I don’t know if it’s manners, or norms, or what it is. It’s just that there used to be some things that were clearly beyond the pale. Some people misused those manners and norms, and so apparently the decision was taken that rather than curb the misuse, we should throw out the idea of manners and norms altogether. And now we’re reaping all the benefits – there are no standards of conduct, and no ways of enforcing the old ones without making trouble. Call out the guy smoking on the train platform beneath the “No Smoking” sign, and you’re the asshole. Writ large, there’s nobody to call you out if you decide to say something completely different one day from what you said 24 hours earlier. Everyone gets their own opinion, everyone gets their own facts, and the results are predictable.

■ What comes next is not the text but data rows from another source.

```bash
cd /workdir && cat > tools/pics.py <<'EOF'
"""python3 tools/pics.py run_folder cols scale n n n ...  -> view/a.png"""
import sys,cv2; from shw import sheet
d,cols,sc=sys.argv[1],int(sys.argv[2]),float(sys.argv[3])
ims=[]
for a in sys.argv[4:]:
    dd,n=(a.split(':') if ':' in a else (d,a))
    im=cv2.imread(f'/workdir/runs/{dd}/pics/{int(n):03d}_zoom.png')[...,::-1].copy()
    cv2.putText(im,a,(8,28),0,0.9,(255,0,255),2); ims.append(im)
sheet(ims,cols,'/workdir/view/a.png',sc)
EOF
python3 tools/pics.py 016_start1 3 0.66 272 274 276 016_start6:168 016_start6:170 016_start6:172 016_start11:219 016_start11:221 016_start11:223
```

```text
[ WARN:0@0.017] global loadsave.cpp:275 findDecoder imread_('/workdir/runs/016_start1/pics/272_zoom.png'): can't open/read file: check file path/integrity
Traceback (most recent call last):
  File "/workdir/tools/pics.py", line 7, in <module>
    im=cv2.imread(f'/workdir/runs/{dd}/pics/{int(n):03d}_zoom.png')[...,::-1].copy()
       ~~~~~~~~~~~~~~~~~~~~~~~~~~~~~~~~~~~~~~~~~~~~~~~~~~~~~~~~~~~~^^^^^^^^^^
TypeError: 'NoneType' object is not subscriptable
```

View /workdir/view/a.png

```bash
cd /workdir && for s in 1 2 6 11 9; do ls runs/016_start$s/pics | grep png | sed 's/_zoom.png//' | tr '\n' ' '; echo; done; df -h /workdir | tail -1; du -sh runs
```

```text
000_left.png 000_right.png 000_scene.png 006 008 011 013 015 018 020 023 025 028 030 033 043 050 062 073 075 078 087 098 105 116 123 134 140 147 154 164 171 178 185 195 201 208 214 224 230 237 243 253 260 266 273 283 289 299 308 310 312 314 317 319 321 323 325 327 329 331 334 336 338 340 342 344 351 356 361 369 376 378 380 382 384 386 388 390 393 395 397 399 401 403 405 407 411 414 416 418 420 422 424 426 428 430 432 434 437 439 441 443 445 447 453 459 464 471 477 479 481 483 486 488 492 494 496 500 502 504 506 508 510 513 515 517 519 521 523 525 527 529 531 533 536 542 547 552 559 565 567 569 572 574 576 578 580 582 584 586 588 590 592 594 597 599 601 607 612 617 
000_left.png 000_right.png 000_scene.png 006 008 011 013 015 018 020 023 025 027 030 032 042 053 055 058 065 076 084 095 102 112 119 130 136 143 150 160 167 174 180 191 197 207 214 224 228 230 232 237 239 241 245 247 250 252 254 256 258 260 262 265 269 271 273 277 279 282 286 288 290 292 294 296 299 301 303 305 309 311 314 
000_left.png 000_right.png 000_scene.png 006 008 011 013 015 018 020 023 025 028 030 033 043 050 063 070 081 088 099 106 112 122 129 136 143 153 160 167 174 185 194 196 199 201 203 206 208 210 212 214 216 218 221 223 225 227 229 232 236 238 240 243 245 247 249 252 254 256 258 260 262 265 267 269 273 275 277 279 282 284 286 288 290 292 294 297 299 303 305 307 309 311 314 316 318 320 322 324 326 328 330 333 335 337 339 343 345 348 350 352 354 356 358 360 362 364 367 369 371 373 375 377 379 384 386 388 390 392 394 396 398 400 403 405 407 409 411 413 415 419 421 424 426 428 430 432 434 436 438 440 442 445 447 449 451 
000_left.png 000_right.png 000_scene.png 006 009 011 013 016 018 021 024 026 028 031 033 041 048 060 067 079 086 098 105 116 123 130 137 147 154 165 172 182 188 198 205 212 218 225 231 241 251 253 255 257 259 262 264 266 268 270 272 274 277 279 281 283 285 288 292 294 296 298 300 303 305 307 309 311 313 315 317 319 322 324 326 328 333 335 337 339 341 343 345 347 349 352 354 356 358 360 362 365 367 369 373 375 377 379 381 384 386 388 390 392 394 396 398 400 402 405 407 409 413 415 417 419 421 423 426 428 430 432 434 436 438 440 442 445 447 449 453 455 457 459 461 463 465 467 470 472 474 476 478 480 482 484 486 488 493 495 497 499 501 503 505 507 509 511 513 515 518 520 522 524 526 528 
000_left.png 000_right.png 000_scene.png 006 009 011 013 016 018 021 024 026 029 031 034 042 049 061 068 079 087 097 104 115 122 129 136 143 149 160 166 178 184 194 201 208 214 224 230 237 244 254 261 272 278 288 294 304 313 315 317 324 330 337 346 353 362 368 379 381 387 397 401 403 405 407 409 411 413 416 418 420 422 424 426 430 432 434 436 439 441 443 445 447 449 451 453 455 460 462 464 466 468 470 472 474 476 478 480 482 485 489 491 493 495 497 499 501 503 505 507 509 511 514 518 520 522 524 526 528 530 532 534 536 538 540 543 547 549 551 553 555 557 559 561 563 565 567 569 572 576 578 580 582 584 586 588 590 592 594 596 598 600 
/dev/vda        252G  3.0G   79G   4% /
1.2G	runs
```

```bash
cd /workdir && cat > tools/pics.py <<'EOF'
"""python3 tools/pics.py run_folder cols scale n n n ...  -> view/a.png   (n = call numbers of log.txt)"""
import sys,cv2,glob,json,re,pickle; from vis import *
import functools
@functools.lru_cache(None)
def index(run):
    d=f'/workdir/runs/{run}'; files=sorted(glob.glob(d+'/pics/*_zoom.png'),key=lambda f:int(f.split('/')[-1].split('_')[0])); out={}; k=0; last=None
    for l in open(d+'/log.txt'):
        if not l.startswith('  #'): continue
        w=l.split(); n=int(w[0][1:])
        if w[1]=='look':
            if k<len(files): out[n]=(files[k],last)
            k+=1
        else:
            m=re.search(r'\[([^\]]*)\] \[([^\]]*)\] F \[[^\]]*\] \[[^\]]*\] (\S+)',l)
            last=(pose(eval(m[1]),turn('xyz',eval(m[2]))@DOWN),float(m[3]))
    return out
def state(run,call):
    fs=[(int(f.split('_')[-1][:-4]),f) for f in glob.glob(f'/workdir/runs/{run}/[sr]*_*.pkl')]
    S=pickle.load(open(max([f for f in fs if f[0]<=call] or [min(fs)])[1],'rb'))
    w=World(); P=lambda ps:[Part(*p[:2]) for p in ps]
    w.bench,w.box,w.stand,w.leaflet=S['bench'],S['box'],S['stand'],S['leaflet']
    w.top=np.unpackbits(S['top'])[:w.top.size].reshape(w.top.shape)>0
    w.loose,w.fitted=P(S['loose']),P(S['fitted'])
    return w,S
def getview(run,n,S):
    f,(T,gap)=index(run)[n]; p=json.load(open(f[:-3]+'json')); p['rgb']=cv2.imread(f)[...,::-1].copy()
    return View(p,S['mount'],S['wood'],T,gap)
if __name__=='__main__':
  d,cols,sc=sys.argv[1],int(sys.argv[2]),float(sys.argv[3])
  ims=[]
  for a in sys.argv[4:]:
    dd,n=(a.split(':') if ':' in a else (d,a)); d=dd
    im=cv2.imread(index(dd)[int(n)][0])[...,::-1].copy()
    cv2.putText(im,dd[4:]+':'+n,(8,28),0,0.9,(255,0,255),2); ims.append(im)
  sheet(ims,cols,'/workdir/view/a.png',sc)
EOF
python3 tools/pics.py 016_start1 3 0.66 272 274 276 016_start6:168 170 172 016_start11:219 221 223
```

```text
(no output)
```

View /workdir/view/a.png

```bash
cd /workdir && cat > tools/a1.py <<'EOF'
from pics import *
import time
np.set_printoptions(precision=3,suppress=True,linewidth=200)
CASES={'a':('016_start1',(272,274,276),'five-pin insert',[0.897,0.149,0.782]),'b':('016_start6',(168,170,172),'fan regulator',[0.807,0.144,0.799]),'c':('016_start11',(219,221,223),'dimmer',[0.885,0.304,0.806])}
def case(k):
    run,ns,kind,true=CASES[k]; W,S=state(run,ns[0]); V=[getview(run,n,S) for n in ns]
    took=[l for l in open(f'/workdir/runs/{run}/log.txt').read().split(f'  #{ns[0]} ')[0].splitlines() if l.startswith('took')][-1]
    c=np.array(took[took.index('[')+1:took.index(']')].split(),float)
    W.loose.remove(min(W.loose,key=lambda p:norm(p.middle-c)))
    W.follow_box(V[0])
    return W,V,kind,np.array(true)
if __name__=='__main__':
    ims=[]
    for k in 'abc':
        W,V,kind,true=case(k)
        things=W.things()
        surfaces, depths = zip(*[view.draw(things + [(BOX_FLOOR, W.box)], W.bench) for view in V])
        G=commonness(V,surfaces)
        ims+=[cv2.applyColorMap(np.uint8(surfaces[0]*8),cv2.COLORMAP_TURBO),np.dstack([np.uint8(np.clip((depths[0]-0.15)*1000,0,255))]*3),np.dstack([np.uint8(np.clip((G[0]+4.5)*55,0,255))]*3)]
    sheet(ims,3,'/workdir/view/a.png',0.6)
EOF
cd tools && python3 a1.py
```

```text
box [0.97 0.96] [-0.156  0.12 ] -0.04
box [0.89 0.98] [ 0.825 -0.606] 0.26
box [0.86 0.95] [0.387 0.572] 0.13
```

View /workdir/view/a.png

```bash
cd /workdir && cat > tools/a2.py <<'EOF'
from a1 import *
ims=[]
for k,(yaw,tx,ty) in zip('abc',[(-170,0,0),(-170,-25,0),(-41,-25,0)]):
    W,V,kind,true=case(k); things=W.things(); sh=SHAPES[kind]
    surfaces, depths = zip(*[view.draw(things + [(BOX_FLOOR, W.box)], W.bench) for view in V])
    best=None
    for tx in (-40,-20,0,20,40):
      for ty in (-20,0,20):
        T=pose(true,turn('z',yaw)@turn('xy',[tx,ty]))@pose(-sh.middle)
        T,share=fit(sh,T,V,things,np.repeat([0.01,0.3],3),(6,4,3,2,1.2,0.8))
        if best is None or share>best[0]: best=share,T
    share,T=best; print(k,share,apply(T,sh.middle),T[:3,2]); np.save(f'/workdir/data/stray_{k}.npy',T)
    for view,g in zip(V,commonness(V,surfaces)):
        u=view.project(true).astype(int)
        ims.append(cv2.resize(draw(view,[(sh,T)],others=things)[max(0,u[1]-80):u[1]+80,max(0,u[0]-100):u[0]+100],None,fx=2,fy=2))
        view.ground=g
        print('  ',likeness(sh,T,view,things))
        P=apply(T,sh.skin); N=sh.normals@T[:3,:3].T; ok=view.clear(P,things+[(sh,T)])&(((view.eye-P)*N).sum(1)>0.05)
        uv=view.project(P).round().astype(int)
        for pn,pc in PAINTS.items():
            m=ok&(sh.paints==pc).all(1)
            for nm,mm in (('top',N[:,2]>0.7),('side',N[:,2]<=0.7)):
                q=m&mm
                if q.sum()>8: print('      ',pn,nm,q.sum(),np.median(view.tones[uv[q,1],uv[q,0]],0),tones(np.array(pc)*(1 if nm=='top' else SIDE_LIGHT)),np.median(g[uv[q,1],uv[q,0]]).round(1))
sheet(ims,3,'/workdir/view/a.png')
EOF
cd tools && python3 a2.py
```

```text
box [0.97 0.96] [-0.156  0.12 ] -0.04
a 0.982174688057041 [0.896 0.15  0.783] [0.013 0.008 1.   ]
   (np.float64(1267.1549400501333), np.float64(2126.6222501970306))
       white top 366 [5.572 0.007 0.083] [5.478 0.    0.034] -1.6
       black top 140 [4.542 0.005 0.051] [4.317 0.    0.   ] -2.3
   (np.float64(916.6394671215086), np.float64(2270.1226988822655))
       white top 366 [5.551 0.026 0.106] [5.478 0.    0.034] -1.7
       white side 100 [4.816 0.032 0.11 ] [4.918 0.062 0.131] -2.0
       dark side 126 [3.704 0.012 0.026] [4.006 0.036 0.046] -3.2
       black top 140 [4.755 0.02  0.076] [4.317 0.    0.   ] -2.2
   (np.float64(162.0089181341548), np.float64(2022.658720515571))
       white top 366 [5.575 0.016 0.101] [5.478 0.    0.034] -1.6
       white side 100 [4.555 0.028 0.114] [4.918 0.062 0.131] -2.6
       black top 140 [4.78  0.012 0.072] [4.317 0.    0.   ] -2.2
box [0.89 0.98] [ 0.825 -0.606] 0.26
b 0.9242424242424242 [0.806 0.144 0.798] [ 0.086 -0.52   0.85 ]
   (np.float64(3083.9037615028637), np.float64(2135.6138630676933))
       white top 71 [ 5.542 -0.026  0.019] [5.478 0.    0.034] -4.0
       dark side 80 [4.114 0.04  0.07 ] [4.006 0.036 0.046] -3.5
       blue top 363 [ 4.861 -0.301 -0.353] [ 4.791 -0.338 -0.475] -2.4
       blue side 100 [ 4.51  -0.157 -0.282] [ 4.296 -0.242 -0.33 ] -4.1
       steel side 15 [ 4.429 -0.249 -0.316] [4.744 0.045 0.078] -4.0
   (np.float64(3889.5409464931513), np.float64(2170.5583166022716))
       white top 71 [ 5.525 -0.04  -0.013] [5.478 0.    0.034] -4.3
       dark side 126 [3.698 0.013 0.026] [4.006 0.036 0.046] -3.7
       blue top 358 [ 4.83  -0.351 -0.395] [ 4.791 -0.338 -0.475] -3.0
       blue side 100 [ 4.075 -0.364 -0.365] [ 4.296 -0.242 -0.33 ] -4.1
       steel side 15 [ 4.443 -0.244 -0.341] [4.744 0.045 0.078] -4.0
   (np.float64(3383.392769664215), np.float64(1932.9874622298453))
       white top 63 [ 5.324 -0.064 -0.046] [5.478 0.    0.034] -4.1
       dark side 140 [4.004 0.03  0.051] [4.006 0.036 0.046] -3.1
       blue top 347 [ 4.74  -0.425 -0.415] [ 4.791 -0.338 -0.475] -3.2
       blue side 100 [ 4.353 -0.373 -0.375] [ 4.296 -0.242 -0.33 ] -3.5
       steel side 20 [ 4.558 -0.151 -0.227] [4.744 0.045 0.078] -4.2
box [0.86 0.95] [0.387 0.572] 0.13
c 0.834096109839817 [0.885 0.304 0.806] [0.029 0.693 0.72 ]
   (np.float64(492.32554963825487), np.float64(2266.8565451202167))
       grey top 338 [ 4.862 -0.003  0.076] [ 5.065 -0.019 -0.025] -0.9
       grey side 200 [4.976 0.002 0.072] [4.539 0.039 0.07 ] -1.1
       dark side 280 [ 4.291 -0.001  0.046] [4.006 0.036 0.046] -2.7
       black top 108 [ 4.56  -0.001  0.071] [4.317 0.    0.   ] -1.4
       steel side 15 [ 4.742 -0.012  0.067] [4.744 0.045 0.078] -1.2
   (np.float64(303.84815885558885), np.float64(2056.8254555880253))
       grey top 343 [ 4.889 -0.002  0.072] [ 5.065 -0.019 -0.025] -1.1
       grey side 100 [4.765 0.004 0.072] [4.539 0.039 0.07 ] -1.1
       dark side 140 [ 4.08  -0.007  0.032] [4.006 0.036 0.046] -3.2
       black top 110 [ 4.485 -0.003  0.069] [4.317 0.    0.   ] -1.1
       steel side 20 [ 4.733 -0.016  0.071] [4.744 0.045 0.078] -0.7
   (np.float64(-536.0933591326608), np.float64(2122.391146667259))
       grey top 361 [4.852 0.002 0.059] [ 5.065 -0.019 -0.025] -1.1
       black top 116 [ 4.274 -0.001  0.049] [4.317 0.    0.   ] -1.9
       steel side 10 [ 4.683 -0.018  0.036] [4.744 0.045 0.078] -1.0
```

Ian Malcolm’s Jurassic Park warning about dinosaur DNA is even more apt when you consider that we’ve put equal access to the most powerful communication instrument in the world into the hands of everyone, with no rules and no safety catch: “you’ve spent so much time thinking HOW you could do it that you never considered whether you SHOULD.” We’ve put the entire elementary school out to recess with only one teacher supervising, and that teacher just keeled over. And when you decide that whatever you want to do is fine, without any sort of societal framework to contain it, you get everything from people blowing stoplights because it’s inconvenient to Donald Trump as the leading candidate to be the Republican nominee for President of the United States.

Yes, some things were always this bad, and it’s just now becoming easy for people to see. But we’ve also created entirely new ways to make things worse, eroded the things that helped prevent them getting worse, and we aren’t going to get them back into the bottle. It’s past time to start thinking of how we can make a society that makes it possible to live with what we’ve done to ourselves.